In affirming the lower courts’ holding, the Illinois Supreme Court found that Article I, Section 13 of the Illinois Constitution revealed “an intent on the part of the drafters to maintain common-law characteristics of jury trials” — with one of those necessary characteristics being 12 member juries. Id. at ¶¶ 13, 28. The Court traced prior decisions that repeatedly referred to the size of a jury when describing the “essential elements” of a “constitutional” jury in civil lawsuits and noted the legislative history of the Illinois Constitution indicated that the drafters intended for 12-person juries to be made available to the public. The Court also referenced recent studies “supporting the conclusion that decreasing the number of jurors corresponds to decreasing diversity of the jury and may impede the deliberative process,” as well as a U.S. Supreme Court case from 19784 recognizing that smaller juries “are less likely to foster effective group deliberation and that a positive correlation exists between group size and the quality of both group performance and group productivity.” Id. at ¶¶ 19-20.
Defense lawyers likely regard Kakos as a victory for their clients. Larger juries are more mixed by age, race, gender, etc., and may deliberate longer, leading to greater consideration of the evidence, whereas a lesser sized group can be more susceptible to “emotional” devices and less prone to share ideas — all of which can benefit a sympathetic plaintiff at the expense of defendant.
- Unless unambiguously waived by contract.

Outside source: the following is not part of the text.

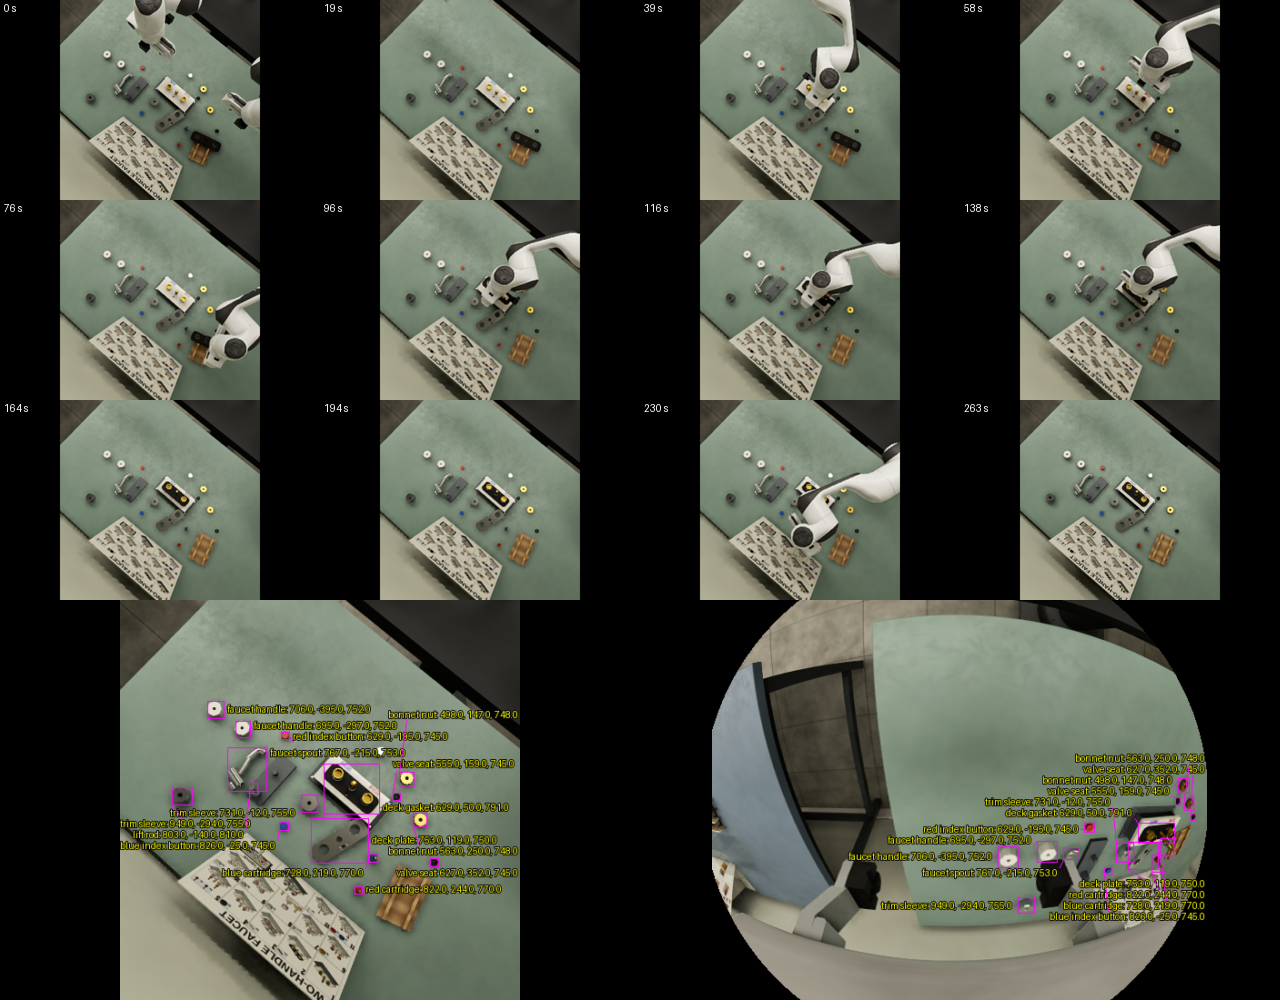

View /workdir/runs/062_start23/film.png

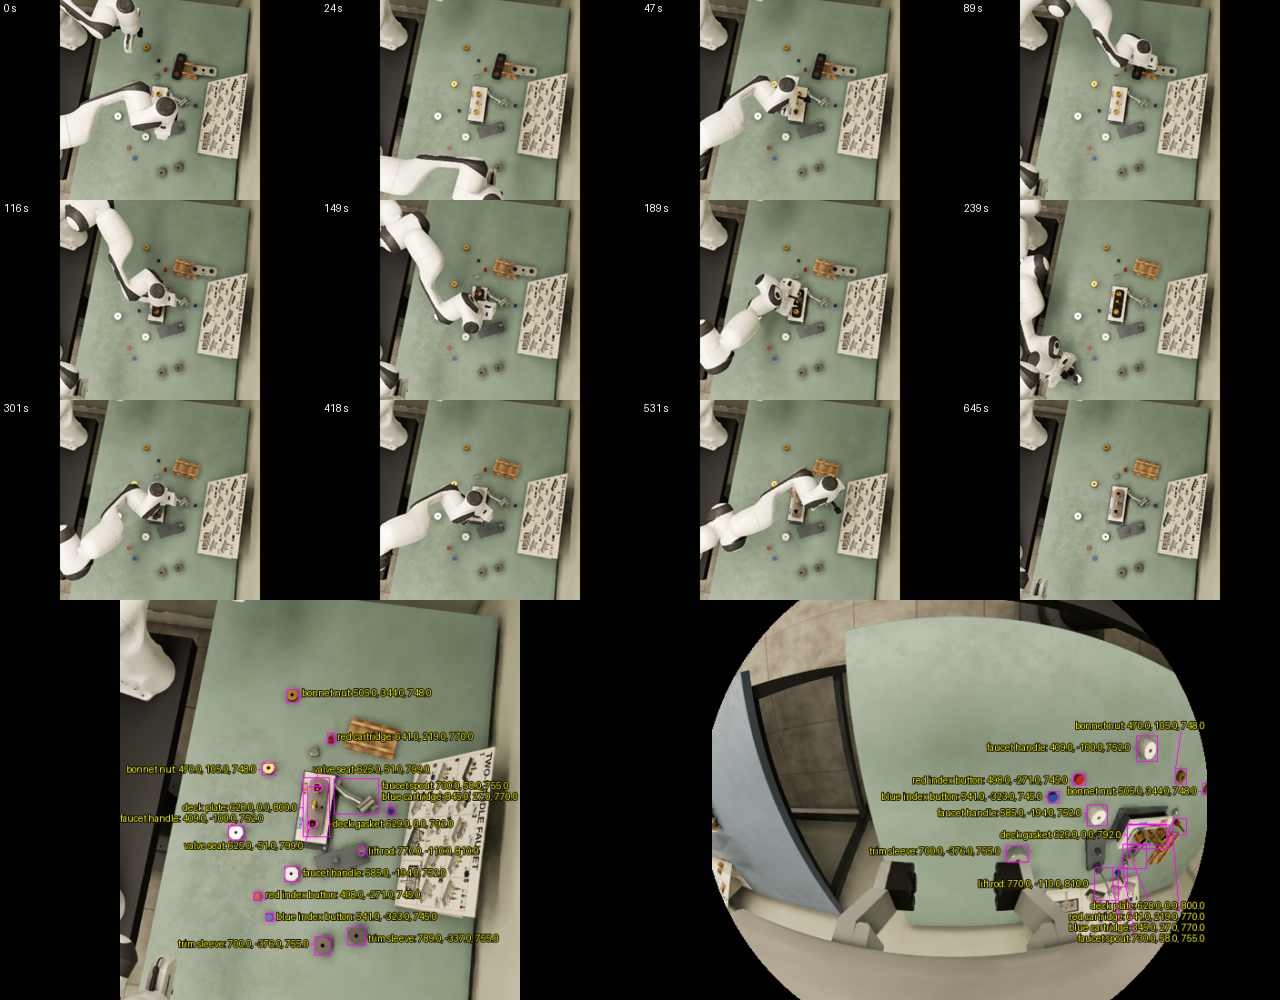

- The Act, which amended 735 ILCS 5/2-1105(b), was passed days after Governor Bruce Rauner defeated former Governor Patrick Quinn and was seen by many as a nod to Quinn’s allies in the Illinois plaintiffs’ bar, given that 12 person juries were considered an advantage for the defense.
- Kakos does not prevent the parties to a civil lawsuit from consenting to a jury of less than 12 persons. See Id. at ¶ 24.
- Ballew v. Georgia, 435 U.S. 223, 232-39 (1978).